You’ll find the original poem here, and the first two AI-generated essays here and here.


The Bench Outside the Cemetery: On Maciej Modzelewski’s “The Perfect End”

In his poem The Perfect End, Maciej Modzelewski imagines a quiet kind of extinction—not grand, not mourned, not mythologized. Just a man, a cottage, a cemetery nearby, and the alphabet ticking softly in the background.

How convenient would it be to live in a cottage
next to a cemetery?

So begins the poem, not with drama, but with dry speculation. There’s something gently heretical about the question. It suggests proximity to death—not as threat, but as a kind of ease. The speaker isn’t interested in death as spectacle. They’re more concerned with the terms of proximity: where to live, what matters, and how to reject the “ghastly conventionalities of days of yore” that so often drape the dead in someone else’s idea of dignity.

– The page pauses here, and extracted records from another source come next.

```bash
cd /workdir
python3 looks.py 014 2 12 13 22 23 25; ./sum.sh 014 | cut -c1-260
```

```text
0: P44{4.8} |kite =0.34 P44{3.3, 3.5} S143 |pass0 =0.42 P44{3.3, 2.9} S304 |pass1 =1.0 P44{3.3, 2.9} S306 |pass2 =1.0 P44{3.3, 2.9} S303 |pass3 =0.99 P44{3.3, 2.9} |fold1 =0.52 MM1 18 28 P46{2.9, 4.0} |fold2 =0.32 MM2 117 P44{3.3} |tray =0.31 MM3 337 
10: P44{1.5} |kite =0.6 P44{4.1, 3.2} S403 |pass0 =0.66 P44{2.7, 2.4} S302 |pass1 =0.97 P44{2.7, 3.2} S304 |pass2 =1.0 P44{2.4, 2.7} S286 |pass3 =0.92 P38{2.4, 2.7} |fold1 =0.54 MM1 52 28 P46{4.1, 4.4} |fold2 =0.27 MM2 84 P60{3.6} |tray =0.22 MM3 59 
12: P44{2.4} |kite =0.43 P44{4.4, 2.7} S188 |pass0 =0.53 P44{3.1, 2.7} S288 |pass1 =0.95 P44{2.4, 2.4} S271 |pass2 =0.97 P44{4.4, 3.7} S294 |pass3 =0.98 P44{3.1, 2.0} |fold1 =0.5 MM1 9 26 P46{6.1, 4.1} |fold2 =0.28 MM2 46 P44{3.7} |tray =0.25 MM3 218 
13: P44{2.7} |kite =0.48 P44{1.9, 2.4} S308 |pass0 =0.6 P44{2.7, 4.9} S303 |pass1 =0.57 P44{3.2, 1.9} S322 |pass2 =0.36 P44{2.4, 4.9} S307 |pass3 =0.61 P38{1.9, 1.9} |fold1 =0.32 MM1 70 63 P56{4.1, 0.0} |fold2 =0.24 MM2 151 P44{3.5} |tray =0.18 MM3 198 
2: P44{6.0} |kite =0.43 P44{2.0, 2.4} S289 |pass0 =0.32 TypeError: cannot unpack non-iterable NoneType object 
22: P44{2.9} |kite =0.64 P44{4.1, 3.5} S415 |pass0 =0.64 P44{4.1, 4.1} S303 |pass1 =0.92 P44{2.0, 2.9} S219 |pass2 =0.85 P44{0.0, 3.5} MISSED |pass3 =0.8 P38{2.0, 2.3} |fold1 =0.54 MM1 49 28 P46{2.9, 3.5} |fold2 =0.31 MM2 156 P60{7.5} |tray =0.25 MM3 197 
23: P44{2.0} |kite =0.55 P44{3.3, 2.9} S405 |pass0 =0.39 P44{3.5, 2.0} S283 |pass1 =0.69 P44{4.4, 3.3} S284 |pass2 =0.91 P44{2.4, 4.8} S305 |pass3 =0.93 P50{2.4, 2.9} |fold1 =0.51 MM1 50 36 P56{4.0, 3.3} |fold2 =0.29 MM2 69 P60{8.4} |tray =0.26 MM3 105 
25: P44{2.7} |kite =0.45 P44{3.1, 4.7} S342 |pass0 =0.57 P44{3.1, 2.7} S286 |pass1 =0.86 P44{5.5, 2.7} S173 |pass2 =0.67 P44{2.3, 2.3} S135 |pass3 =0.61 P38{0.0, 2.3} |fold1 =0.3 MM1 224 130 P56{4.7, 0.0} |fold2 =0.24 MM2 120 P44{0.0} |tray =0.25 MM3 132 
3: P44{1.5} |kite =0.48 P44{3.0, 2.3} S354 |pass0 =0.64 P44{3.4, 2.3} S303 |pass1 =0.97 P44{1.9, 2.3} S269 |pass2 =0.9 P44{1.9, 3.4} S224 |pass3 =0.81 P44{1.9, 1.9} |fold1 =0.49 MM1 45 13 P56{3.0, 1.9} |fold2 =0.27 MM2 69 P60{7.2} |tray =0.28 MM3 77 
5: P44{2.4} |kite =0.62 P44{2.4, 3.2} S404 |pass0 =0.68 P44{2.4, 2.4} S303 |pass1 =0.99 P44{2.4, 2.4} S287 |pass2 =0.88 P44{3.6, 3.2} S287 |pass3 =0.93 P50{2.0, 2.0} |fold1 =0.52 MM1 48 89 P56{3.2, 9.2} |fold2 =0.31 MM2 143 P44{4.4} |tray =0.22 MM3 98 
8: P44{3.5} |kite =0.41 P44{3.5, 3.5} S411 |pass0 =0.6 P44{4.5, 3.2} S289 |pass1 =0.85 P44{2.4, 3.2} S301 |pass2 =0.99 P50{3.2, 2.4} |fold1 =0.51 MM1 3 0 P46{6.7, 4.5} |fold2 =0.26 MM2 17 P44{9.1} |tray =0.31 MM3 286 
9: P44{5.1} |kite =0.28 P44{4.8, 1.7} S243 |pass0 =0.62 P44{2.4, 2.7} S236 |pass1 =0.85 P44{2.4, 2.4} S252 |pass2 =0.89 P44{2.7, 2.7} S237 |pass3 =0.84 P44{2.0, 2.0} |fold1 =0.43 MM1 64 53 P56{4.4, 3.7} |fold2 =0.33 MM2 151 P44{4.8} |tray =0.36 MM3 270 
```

Modzelewski’s voice is crisp, unsentimental, and wry. The poem operates like a quiet refusal. Refusal of legacy, of solemn ritual, of meaning carved into stone. Instead, it offers something else: the possibility of existing without spectacle, without performance—even at the threshold of nonexistence.

you should never deny yourself
the simple pleasure of inadequacy…

This is the hinge of the poem, and its most dangerous idea. The simple pleasure of inadequacy is not self-pitying. It’s not defeatist. It’s almost celebratory. It rejects the modern obsession with impact, relevance, legacy. The speaker doesn’t seek greatness. They seek something smaller, softer, maybe even more honest: the comfort of having nothing to prove.

The most haunting image arrives near the end:

just because a bench plaque
would be the only befitting abridgement of your meagre existence
after wandering through life at the speed of the alphabet.

Here, the poem pulls back the curtain on the whole edifice of legacy. What remains? A bench. A plaque. Perhaps a name, unread. The final line—“at the speed of the alphabet”—is as close to a metaphysical shrug as language allows. Life is not a crescendo. It’s a sequence. Letter after letter. Not meaningless, but never monumental.

What Modzelewski achieves in just seven lines is a distilled rejection of our culture’s death-fantasies. No blaze of glory, no tragic climax, no need for the last word. Just a life lived adjacent to endings, quietly, as if to say: even the unremembered have their place.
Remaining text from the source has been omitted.